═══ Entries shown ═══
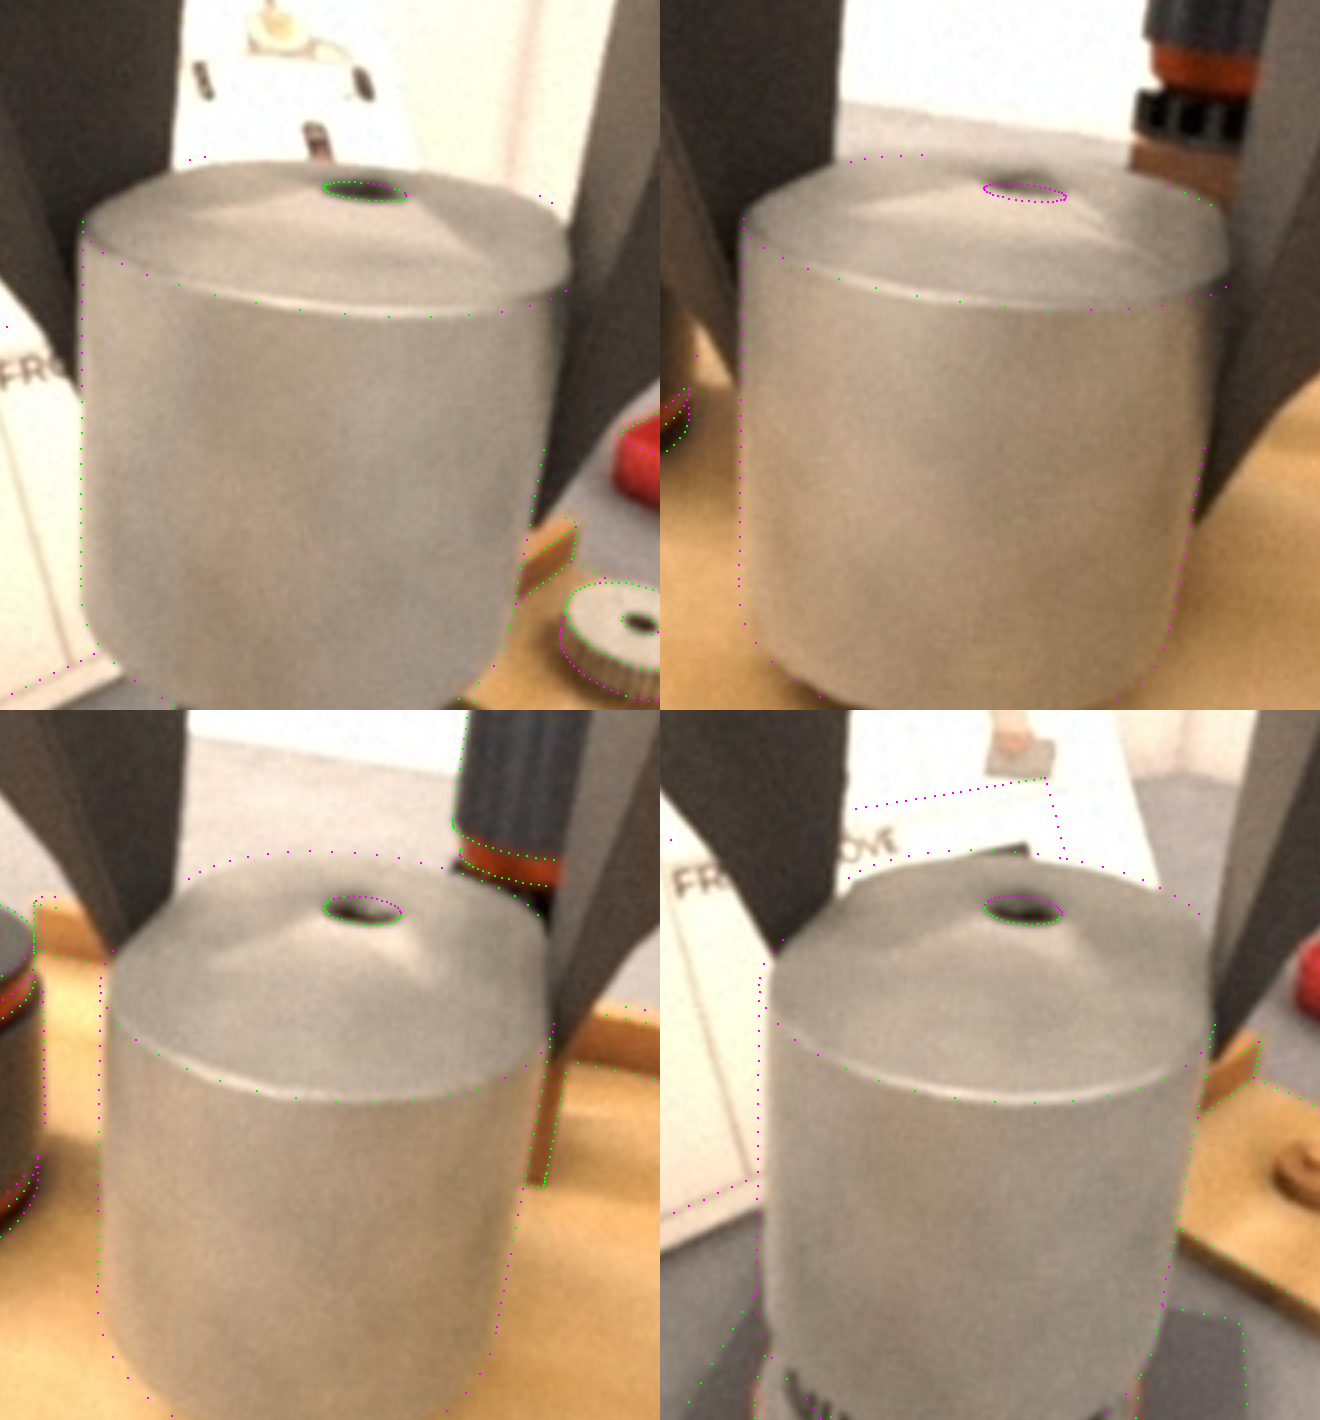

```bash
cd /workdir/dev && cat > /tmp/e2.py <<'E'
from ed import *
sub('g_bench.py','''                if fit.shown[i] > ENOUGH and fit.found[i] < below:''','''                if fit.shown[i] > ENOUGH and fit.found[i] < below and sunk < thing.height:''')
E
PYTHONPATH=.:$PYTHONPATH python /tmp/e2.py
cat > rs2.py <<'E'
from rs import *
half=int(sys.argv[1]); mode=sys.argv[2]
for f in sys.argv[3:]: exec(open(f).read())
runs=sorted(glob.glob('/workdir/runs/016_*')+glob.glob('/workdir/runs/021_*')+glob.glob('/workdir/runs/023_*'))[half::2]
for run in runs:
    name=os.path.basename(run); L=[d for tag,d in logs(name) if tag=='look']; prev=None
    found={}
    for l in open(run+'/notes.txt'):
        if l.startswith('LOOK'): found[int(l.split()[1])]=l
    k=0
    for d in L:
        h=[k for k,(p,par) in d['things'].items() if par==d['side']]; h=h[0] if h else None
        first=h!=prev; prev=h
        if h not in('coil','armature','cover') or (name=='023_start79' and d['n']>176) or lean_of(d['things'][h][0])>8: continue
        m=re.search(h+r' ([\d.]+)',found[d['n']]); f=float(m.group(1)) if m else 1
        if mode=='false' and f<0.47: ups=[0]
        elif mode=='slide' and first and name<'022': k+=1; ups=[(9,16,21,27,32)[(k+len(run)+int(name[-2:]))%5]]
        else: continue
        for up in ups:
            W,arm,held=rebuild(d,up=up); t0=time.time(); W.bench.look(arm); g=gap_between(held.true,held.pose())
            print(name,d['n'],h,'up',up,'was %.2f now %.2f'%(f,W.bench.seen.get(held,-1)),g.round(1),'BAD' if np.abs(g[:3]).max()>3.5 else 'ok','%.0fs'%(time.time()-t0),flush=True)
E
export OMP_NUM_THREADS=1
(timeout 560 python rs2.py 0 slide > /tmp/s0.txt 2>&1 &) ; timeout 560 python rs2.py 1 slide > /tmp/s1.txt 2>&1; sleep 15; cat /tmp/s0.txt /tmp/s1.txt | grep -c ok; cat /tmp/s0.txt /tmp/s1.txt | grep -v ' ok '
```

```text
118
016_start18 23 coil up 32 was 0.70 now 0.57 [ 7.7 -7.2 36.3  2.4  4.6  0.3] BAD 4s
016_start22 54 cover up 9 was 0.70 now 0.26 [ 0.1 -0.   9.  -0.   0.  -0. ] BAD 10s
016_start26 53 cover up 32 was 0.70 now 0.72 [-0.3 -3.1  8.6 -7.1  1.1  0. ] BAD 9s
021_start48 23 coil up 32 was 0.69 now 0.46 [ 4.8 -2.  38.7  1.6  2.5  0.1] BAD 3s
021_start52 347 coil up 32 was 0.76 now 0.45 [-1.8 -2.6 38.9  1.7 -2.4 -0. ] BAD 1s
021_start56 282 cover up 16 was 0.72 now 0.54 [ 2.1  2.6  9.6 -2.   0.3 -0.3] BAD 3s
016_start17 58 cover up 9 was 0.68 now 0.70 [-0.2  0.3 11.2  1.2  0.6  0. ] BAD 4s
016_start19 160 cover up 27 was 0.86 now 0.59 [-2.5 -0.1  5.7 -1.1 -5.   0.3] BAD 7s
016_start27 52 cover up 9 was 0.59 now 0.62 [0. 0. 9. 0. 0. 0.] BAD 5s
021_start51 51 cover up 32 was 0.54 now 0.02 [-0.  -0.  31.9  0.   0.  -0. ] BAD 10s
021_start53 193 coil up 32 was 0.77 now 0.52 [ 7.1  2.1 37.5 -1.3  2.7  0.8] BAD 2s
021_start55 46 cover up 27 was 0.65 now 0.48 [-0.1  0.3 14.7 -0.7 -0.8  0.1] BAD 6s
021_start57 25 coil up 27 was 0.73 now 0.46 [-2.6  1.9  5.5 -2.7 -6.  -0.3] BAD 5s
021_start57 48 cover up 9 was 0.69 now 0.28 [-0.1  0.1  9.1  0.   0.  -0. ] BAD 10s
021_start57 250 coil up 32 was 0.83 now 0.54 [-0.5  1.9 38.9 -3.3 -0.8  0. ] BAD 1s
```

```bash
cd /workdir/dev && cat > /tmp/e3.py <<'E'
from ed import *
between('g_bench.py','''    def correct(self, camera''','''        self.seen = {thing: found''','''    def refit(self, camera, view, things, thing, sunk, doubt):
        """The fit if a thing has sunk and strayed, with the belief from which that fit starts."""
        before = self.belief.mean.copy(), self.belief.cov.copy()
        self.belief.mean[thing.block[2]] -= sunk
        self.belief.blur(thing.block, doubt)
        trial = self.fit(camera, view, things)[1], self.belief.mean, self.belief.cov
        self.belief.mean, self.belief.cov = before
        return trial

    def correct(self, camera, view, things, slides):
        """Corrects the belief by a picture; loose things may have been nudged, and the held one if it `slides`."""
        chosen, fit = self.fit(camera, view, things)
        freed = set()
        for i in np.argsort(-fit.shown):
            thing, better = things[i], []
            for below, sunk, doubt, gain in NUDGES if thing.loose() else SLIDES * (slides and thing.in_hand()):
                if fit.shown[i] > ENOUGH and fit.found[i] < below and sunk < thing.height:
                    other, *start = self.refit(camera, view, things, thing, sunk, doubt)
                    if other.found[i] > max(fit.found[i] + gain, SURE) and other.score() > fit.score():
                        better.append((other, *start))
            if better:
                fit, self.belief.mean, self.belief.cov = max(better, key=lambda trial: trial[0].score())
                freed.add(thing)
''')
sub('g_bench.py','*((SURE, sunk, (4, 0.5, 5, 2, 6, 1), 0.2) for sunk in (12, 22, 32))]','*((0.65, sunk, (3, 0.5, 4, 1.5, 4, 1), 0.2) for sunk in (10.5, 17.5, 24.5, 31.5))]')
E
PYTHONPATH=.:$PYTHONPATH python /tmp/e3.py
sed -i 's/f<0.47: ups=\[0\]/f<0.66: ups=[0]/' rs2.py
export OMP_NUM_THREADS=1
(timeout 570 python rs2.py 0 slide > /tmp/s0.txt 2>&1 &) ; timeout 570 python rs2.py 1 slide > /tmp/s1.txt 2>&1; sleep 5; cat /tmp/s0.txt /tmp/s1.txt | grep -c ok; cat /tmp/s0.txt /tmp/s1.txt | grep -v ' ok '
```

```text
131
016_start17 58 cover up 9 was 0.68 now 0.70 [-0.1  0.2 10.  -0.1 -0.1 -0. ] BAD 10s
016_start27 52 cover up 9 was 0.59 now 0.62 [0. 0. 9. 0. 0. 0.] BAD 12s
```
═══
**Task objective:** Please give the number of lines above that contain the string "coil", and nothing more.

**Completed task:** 7